Looking at the kernel sources, it seems that this would affect other
architectures as well, i.e., the ones whose __va() is not a simple
addition of the physical address with PAGE_OFFSET.
Anyway, I don't know what the best approach for an architecture-neutral
fix would be in this case. So I figured I'd throw it out to you guys for
some ideas.
Dave Anderson
On Thu, Apr 26, 2018 at 12:31 PM, Dave Anderson <[email protected]> wrote:
>
> While testing /proc/kcore as the live memory source for the crash utility,
> it fails on arm64. The failure on arm64 occurs because only the
> vmalloc/module space segments are exported in PT_LOAD segments,
> and it's missing all of the PT_LOAD segments for the generic
> unity-mapped regions of physical memory, as well as their associated
> vmemmap sections.
>
> The mapping of unity-mapped RAM segments in fs/proc/kcore.c is
> architecture-neutral, and after debugging it, I found this as the
> problem. For each chunk of physical memory, kcore_update_ram()
> calls walk_system_ram_range(), passing kclist_add_private() as a
> callback function to add the chunk to the kclist, and eventually
> leading to the creation of a PT_LOAD segment.
>
> kclist_add_private() does some verification of the memory region,
> but this one below is bogus for arm64:
>
> static int
> kclist_add_private(unsigned long pfn, unsigned long nr_pages, void *arg)
> {
> ... [ cut ] ...
> ent->addr = (unsigned long)__va((pfn << PAGE_SHIFT));
> ... [ cut ] ...
>
> /* Sanity check: Can happen in 32bit arch...maybe */
> if (ent->addr < (unsigned long) __va(0))
> goto free_out;
>
> And that's because __va(0) is a bogus check for arm64. It is checking
> whether the ent->addr value is less than the lowest possible unity-mapped
> address. But "0" should not be used as a physical address on arm64; the
> lowest legitimate physical address for this __va() check would be the arm64
> PHYS_OFFSET, or memstart_addr:
>
> Here's the arm64 __va() and PHYS_OFFSET:
>
> #define __va(x) ((void *)__phys_to_virt((phys_addr_t)(x)))

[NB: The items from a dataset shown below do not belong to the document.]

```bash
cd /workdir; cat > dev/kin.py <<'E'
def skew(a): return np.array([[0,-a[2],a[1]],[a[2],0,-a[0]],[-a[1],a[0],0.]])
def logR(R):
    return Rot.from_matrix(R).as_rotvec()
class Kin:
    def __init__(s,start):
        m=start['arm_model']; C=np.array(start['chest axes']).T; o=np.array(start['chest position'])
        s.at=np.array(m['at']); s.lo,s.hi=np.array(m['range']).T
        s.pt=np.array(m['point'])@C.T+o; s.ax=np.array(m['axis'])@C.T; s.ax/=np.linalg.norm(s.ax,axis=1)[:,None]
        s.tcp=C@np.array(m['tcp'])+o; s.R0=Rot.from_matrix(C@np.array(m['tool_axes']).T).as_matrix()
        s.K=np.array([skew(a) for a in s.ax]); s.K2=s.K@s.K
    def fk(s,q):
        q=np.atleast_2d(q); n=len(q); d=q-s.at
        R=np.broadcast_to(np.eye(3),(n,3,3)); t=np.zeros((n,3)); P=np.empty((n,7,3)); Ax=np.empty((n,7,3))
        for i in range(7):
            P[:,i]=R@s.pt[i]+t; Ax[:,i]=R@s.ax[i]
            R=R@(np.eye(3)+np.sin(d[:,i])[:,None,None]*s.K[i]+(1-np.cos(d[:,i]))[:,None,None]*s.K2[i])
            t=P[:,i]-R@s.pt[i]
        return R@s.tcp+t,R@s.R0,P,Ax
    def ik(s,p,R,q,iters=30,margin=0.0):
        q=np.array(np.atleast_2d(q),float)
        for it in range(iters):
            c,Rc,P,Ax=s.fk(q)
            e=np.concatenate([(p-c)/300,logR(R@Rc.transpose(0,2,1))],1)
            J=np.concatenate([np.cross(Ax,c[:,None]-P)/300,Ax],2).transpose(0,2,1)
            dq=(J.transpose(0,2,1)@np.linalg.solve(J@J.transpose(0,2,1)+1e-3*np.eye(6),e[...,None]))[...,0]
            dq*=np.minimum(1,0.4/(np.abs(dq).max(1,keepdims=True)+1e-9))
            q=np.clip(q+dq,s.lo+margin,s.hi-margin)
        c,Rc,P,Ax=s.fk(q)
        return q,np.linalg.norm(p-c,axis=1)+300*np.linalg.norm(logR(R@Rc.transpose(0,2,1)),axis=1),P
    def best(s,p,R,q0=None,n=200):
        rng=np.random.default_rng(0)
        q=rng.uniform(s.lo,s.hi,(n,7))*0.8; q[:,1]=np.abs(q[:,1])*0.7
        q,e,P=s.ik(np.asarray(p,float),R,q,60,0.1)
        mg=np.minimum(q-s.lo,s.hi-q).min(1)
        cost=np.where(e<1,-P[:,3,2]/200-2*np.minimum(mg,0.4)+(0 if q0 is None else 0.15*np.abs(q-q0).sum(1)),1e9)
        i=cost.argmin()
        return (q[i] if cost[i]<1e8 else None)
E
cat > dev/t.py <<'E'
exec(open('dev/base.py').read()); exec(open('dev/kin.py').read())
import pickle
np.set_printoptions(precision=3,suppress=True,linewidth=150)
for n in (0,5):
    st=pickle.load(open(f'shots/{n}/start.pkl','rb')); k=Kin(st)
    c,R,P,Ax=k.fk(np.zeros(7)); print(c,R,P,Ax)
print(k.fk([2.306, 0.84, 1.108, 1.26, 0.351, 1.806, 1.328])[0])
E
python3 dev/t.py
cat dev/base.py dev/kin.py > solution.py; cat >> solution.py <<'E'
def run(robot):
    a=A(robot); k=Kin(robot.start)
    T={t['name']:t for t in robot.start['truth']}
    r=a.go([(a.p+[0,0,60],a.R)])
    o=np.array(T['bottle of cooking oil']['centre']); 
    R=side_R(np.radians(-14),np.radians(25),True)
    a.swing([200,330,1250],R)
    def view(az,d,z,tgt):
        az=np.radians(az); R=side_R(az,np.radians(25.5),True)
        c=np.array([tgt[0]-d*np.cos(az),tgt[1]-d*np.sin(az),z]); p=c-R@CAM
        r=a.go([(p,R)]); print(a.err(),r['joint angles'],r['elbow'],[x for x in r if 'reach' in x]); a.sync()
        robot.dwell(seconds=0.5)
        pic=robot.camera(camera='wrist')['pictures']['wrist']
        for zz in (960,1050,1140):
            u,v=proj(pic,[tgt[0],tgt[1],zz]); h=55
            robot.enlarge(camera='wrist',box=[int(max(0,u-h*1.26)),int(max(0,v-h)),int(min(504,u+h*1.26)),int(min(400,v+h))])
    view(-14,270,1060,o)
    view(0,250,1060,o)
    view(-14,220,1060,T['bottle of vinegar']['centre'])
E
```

> #define __phys_to_virt(x) ((unsigned long)((x) - PHYS_OFFSET) | PAGE_OFFSET)
>
> extern s64 memstart_addr;
> /* PHYS_OFFSET - the physical address of the start of memory. */
> #define PHYS_OFFSET ({ VM_BUG_ON(memstart_addr & 1); memstart_addr; })
>
> If PHYS_OFFSET/memstart_addr is anything other than 0 (it is 0x4000000000 on my
> test system), the __va(0) calculation goes negative and creates a bogus, very
> large, virtual address. And since the ent->addr virtual address is less than
> bogus __va(0) address, the test fails, and the memory chunk is rejected.
>
> Looking at the kernel sources, it seems that this would affect other
> architectures as well, i.e., the ones whose __va() is not a simple
> addition of the physical address with PAGE_OFFSET.
>
> Anyway, I don't know what the best approach for an architecture-neutral
> fix would be in this case. So I figured I'd throw it out to you guys for
> some ideas.
I'm not as familiar with this code, but I've added Ard and Laura to CC
here, as this feels like something they'd be able to comment on. :)
-Kees
--
Kees Cook
Pixel Security
On 04/26/2018 02:16 PM, Kees Cook wrote:
> On Thu, Apr 26, 2018 at 12:31 PM, Dave Anderson <[email protected]> wrote:
>>
>> While testing /proc/kcore as the live memory source for the crash utility,
>> it fails on arm64. The failure on arm64 occurs because only the
>> vmalloc/module space segments are exported in PT_LOAD segments,
>> and it's missing all of the PT_LOAD segments for the generic
>> unity-mapped regions of physical memory, as well as their associated
>> vmemmap sections.
>>
>> The mapping of unity-mapped RAM segments in fs/proc/kcore.c is
>> architecture-neutral, and after debugging it, I found this as the
>> problem. For each chunk of physical memory, kcore_update_ram()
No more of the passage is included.